Mars darf Kellanova kaufen – die EU hat keine Bedenken. (Bild:  GPT Image Editor / KI-generiert)
Mars darf Kellanova kaufen – die EU hat keine Bedenken.
(Bild: GPT Image Editor / KI-generiert)

Der US-Süßwarenkonzern Mars darf den Snackhersteller Kellanova übernehmen. Die EU-Kommission genehmigte die Fusion ohne Auflagen, wie sie in Brüssel mitteilte. Die Behörde hat keine Bedenken, dass der Zusammenschluss den Wettbewerb in Europa beeinträchtigen könnte.

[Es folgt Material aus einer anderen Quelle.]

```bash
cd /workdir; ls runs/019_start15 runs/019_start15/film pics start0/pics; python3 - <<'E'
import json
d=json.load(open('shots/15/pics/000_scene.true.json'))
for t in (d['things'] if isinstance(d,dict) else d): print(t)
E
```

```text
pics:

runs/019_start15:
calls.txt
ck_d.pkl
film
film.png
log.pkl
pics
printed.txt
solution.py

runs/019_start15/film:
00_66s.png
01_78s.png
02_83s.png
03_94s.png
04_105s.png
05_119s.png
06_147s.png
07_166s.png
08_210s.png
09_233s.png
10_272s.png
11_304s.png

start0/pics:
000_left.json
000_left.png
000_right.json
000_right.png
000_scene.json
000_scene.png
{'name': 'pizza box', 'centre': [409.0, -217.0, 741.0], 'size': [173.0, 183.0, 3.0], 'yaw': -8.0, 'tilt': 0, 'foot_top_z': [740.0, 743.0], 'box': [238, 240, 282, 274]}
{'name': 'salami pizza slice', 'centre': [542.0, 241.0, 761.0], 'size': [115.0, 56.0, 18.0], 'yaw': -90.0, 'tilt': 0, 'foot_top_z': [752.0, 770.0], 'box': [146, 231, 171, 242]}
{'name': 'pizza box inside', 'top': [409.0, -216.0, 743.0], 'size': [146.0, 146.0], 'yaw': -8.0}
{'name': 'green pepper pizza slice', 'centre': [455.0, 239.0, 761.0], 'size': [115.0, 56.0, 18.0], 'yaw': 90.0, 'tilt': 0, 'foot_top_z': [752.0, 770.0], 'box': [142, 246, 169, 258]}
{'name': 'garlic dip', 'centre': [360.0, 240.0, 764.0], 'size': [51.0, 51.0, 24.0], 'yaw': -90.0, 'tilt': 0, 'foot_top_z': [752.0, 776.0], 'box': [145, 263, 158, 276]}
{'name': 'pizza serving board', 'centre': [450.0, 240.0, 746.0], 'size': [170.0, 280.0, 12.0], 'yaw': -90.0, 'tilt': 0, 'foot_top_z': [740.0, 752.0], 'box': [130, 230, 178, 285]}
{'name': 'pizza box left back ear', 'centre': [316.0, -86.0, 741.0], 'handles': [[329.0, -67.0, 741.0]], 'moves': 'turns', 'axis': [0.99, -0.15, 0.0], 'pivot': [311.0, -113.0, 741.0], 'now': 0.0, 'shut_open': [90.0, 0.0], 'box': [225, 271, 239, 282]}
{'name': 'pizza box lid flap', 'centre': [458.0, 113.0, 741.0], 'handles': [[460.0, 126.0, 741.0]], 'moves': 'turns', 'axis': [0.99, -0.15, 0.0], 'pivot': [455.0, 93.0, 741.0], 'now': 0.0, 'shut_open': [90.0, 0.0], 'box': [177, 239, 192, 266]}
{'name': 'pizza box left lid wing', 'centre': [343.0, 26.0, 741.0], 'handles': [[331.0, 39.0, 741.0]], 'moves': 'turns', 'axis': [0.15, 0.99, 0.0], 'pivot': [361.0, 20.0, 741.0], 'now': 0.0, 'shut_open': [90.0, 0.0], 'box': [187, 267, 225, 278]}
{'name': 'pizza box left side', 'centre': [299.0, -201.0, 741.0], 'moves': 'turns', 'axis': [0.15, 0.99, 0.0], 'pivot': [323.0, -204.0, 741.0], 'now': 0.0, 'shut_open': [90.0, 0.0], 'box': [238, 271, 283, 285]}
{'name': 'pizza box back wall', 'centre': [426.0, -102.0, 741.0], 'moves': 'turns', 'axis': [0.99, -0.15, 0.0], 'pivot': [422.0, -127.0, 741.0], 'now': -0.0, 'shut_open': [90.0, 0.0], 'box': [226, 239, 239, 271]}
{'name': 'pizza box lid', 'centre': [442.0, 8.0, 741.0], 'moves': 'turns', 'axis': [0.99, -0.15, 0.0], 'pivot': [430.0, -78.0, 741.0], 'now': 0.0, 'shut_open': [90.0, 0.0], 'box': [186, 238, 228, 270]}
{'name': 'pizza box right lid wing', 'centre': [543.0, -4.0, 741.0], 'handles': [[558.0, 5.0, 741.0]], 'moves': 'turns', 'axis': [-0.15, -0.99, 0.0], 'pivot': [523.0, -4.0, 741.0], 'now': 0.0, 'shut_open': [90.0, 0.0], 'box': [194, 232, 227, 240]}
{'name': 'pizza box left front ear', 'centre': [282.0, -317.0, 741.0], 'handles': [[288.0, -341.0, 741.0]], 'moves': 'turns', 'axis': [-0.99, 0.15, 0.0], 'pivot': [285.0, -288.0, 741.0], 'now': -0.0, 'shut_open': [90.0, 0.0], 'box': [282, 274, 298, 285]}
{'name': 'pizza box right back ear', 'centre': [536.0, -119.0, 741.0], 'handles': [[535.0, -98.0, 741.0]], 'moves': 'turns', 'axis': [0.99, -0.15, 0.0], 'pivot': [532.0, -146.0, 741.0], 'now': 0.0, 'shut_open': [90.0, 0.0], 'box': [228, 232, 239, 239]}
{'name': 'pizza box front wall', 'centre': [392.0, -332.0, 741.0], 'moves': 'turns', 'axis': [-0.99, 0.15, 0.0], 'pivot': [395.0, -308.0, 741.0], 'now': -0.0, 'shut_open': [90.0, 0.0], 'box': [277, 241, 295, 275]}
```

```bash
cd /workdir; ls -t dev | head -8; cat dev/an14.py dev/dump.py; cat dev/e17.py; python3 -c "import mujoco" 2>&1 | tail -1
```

Die Kommission hatte untersucht, ob Mars durch die erweiterte Produktpalette seine Verhandlungsmacht gegenüber Einzelhändlern deutlich steigern und dadurch etwa höhere Preise durchsetzen könnte. Die Kellanova-Produkte würden Mars' Position in Verhandlungen mit Händlern nicht wesentlich stärken, hieß es nun.

Teresa Ribera, Exekutiv-Vizepräsidentin für saubere, gerechte und wettbewerbsfähige Transformation: „Wir haben uns die geplante Übernahme genau angesehen, um sicherzustellen, dass Mars keine zusätzliche Verhandlungsmacht erhält, die zu höheren Preisen für die Einzelhändler und letzten Endes für die Verbraucherinnen und Verbraucher hätte führen können. Nach unserer Prüfung des Vorhabens konnten wir dieses Risiko ausschließen und haben daher die Übernahme genehmigt.“

Umfang der Übernahme

Mars ist in Deutschland bekannt für Schokoriegel (Mars, Snickers, Bounty), Kaugummisorten wie Airwaves und Wrigley's Extra, Tiernahrung (Whiskas, Chappi) sowie Grundnahrungsmittel wie Reis (Ben's Original) und Nudelgerichte (Mirácoli). Der Konzern hat mehr als 150.000 Mitarbeiter. Kellanova kennen Verbraucher von Marken wie Pringles und Kellogg's.